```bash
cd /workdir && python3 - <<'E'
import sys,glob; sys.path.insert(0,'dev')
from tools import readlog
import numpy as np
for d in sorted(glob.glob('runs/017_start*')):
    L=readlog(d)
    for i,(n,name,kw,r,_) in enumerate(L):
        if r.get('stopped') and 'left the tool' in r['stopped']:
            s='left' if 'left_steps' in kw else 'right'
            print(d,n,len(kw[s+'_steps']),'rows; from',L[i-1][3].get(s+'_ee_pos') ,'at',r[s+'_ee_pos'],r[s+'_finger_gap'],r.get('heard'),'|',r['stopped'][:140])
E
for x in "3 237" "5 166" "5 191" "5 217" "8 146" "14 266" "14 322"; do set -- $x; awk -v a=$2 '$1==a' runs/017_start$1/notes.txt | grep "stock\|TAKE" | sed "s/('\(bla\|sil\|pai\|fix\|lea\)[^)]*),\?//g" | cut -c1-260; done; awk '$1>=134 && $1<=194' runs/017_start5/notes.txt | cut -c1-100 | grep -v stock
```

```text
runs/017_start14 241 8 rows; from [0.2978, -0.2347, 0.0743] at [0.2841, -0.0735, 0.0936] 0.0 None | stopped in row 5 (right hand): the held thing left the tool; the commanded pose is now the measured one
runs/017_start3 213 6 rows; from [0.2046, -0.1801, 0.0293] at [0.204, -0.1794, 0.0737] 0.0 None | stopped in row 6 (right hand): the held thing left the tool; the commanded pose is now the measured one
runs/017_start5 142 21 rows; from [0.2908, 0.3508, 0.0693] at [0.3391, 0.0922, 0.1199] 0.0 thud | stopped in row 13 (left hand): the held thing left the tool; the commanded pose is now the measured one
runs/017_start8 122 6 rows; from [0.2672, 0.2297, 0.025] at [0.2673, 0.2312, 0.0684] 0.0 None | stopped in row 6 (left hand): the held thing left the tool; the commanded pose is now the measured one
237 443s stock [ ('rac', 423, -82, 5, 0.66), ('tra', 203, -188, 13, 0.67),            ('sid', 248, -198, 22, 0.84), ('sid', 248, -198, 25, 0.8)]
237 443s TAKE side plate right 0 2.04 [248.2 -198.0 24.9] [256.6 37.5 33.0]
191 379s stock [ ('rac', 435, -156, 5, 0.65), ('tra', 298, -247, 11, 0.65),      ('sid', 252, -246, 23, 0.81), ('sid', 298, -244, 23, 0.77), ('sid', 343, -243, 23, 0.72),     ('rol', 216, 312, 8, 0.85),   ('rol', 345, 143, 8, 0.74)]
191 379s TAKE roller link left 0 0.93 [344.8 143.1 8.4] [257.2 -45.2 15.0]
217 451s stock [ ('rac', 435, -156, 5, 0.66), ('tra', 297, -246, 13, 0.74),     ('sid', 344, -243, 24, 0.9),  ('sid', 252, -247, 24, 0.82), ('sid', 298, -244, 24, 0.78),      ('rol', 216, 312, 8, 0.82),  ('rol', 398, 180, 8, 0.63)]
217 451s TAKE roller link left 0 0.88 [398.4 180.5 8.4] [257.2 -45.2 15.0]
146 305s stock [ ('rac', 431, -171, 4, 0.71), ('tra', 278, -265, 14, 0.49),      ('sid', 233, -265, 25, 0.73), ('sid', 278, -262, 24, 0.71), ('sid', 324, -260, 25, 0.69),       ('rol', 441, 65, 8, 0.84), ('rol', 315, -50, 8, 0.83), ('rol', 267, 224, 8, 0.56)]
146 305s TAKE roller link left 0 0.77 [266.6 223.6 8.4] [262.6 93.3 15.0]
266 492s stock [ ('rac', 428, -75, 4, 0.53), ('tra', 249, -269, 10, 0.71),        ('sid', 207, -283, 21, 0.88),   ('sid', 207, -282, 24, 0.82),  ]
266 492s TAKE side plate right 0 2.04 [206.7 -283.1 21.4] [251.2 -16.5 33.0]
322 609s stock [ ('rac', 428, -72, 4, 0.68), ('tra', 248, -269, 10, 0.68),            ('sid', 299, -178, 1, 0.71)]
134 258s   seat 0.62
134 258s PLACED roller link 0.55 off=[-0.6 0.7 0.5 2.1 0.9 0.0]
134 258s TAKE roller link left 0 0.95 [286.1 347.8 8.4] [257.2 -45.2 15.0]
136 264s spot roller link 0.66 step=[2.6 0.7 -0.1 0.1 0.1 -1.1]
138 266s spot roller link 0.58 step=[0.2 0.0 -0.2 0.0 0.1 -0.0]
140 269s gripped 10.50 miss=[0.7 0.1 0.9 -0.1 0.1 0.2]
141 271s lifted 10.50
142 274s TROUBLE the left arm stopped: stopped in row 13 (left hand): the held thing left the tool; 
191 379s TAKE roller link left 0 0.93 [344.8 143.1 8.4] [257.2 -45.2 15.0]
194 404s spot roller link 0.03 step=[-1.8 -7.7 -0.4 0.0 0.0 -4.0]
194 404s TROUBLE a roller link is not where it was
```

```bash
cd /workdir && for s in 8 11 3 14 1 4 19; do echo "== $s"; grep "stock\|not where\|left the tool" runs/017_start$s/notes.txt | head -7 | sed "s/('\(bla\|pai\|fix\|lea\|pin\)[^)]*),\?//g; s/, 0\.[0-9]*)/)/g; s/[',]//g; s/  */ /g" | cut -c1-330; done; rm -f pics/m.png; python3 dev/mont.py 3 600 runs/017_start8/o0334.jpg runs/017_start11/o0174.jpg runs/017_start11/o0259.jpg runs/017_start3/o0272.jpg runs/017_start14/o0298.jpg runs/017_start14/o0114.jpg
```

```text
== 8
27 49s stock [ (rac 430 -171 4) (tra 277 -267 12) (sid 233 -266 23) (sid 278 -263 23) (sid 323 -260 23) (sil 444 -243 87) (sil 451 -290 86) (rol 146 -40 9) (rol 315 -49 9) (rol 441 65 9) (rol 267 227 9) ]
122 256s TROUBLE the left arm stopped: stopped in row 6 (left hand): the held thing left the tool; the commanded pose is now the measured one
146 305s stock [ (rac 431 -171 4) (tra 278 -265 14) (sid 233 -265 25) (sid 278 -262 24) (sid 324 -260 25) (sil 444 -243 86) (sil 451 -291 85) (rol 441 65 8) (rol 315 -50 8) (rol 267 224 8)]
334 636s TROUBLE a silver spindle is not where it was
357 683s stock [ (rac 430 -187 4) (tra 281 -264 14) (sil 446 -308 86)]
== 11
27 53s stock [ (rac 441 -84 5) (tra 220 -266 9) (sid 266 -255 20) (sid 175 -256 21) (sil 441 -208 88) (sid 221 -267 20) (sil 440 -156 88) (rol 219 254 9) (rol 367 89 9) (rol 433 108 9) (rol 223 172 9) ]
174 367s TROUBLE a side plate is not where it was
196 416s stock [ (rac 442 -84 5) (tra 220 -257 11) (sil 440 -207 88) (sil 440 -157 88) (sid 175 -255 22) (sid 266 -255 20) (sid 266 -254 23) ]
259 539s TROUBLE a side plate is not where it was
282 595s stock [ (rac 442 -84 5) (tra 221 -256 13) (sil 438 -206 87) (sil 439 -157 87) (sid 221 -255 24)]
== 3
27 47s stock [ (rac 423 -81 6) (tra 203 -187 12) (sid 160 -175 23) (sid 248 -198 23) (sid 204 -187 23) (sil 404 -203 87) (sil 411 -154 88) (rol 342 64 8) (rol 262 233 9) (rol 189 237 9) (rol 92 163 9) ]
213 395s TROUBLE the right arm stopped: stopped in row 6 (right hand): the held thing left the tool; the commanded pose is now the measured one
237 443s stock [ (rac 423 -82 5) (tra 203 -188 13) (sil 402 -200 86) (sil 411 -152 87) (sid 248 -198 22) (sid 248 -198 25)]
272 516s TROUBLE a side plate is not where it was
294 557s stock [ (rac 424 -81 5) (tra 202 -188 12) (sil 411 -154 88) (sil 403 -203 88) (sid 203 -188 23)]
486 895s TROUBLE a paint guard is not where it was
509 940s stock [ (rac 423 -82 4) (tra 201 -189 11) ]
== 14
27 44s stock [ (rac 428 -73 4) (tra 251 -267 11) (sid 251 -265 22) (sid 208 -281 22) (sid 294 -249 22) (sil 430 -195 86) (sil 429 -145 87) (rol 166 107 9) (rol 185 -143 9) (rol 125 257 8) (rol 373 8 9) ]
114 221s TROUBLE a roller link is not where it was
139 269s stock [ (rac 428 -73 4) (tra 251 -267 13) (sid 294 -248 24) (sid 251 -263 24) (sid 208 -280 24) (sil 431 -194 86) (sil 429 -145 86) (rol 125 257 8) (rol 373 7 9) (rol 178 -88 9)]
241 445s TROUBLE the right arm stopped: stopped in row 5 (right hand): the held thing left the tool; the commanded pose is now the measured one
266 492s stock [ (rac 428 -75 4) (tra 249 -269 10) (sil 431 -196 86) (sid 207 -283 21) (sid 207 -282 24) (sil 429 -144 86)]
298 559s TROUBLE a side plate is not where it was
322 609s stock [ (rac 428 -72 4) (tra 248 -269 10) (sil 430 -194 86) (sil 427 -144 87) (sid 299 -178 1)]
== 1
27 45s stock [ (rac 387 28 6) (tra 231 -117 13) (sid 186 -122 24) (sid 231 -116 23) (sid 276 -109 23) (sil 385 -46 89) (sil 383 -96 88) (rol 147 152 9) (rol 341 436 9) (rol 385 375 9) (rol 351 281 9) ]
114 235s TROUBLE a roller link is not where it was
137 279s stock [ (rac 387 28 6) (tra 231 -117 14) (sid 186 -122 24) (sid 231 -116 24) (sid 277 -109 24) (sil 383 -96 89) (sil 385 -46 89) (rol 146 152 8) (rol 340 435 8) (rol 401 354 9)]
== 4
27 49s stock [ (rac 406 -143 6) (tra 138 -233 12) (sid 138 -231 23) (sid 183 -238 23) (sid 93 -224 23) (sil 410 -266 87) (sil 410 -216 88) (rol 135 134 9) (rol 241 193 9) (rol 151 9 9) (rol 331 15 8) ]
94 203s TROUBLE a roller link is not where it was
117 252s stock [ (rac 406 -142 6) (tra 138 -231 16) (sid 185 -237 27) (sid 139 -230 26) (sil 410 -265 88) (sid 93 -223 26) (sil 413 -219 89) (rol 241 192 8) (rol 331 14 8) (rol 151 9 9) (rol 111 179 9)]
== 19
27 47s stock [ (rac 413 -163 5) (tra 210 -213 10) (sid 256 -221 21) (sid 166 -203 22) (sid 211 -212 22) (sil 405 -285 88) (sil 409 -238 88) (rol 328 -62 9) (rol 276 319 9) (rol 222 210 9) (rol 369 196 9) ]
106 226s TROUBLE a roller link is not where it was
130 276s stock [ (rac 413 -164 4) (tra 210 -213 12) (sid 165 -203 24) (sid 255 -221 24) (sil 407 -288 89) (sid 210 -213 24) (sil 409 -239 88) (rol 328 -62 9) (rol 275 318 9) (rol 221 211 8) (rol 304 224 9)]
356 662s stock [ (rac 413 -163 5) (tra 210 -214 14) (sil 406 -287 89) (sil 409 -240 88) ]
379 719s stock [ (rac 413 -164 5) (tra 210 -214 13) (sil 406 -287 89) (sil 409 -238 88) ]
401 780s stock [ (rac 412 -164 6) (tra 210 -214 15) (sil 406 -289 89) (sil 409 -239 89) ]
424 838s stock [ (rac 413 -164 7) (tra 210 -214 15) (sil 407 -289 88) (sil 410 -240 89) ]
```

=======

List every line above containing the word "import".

import sys,glob; sys.path.insert(0,'dev')
from tools import readlog
import numpy as np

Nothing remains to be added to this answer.